Watch the Jodi Arias Trial Proceedings Live Streamed When in Session
Diane Schwartz, who was Juror No. 6, told ABC News, “We can’t come to a decision, and it was gut-wrenching. It was absolutely awful.”
She also said she believed the jury had “failed the system,” and as they walked out, she looked at the prosecution table and told them she “was very sorry.”
View slideshow: Photos of Jodi Arias and Travis Alexander, the Former Boyfriend She Admits Killing, Saying She Was Forced to Do So
Juror Kevin Spellman also spoke to ABC, saying being on the jury was “a very trying experience… How do you weigh a person’s life?” he asked.
Spellman added that despite the jury’s failure to reach a unanimous verdict regarding Arias’ sentencing, he believes she is nonetheless dying. “She is sentenced to death no matter what,” he told ABC.

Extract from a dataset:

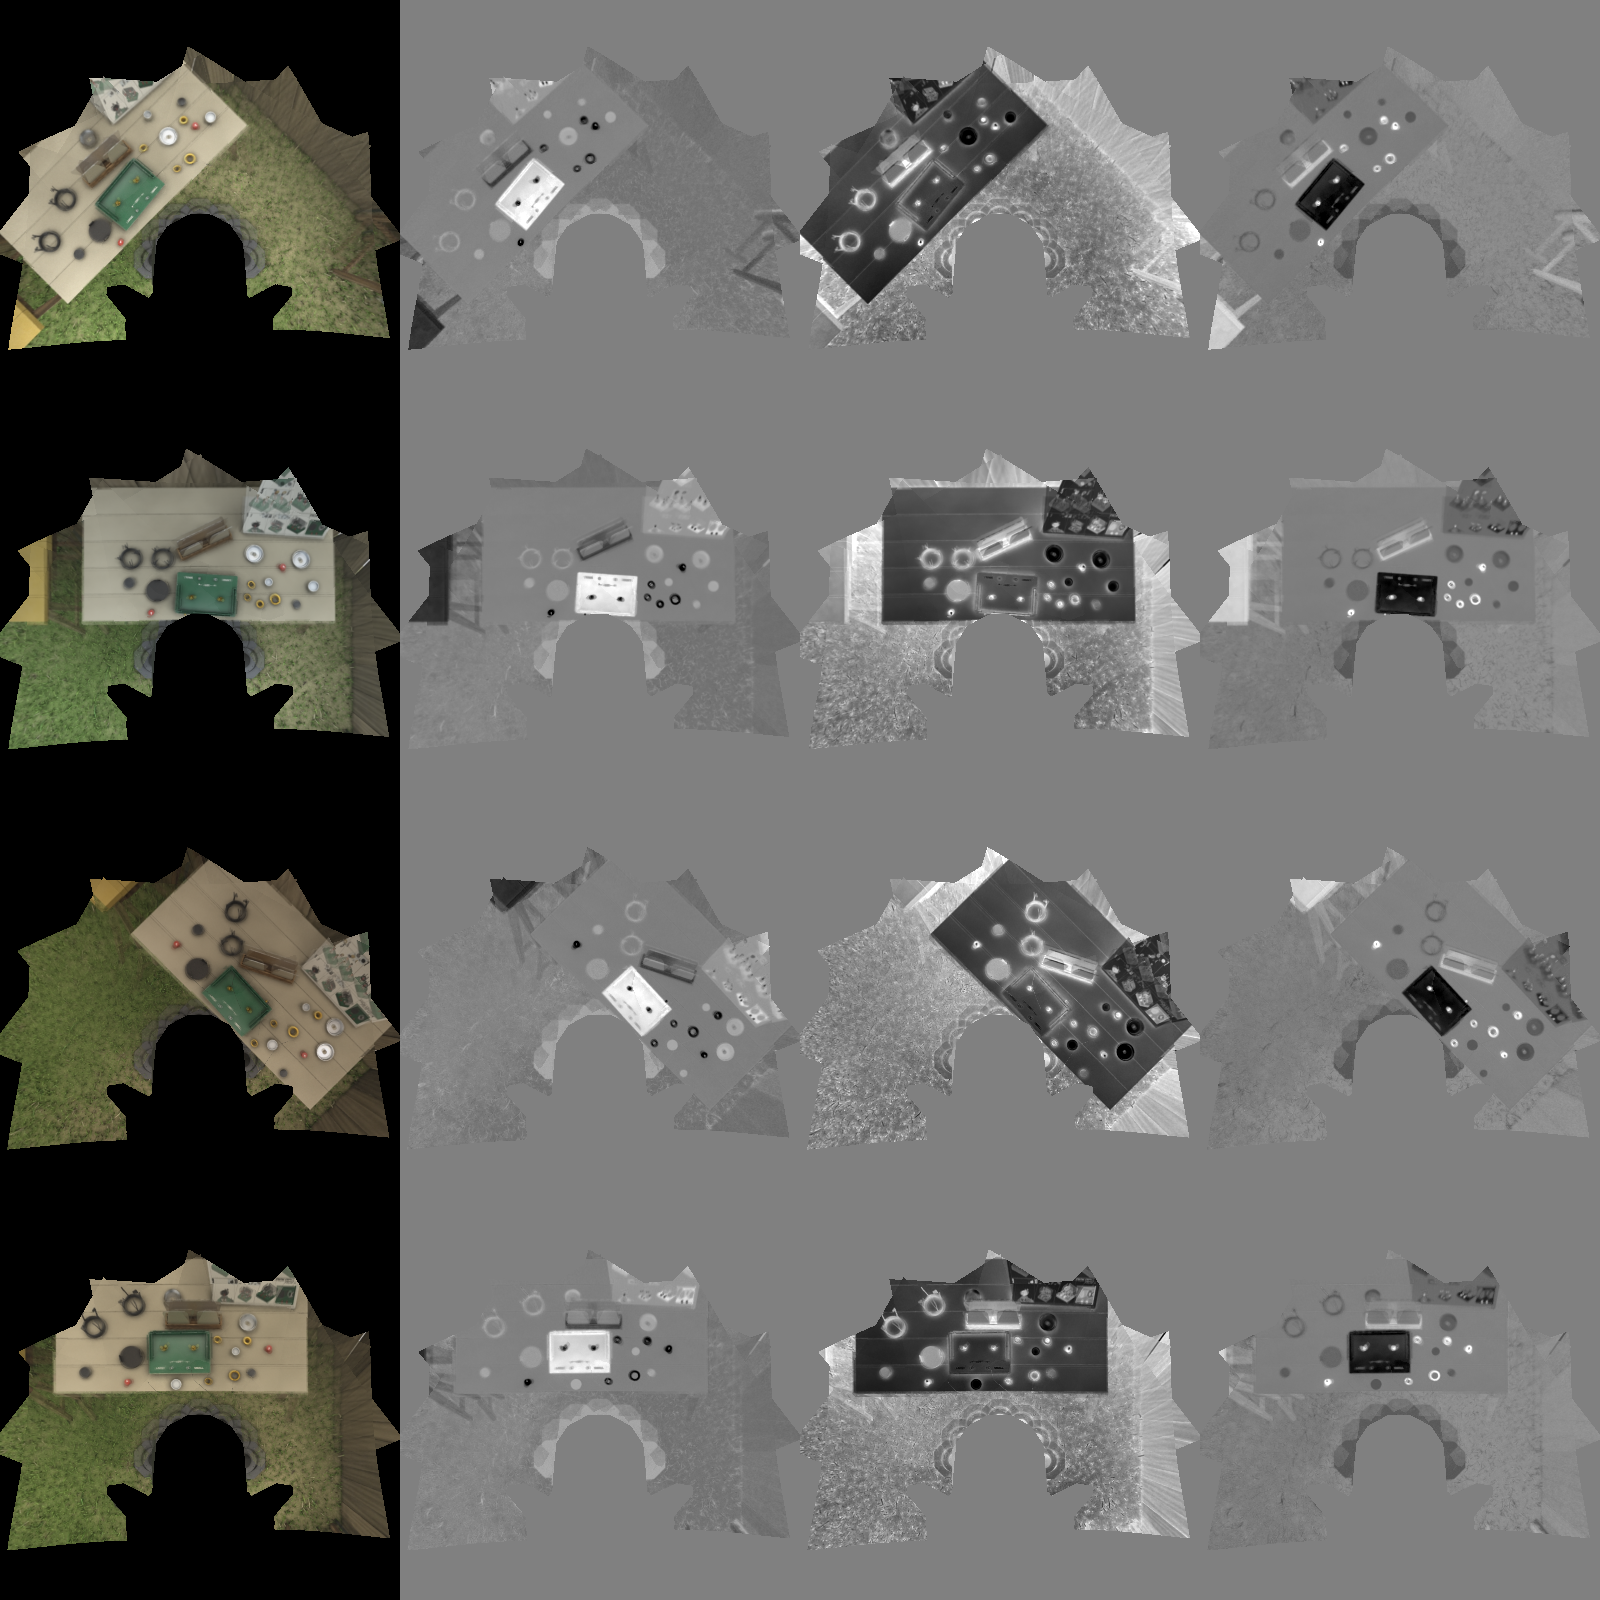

Another juror, Marilou Allen-Coogan, also spoke to the major media news outlet, stating, “Based on what we saw and the evidence presented, it was very apparent that we weren’t being told the truth in a lot of the matters, and there was a lot of cover-up.”
She continued by saying, “The state proved their case. It was premeditated.”
Under Arizona law, a new jury may now be seated to decide Arias’ fate. If that jury cannot come to a decision, the judge would then sentence Arias to life in prison or to be eligible for release after serving 25 years—but cannot sentence her to death.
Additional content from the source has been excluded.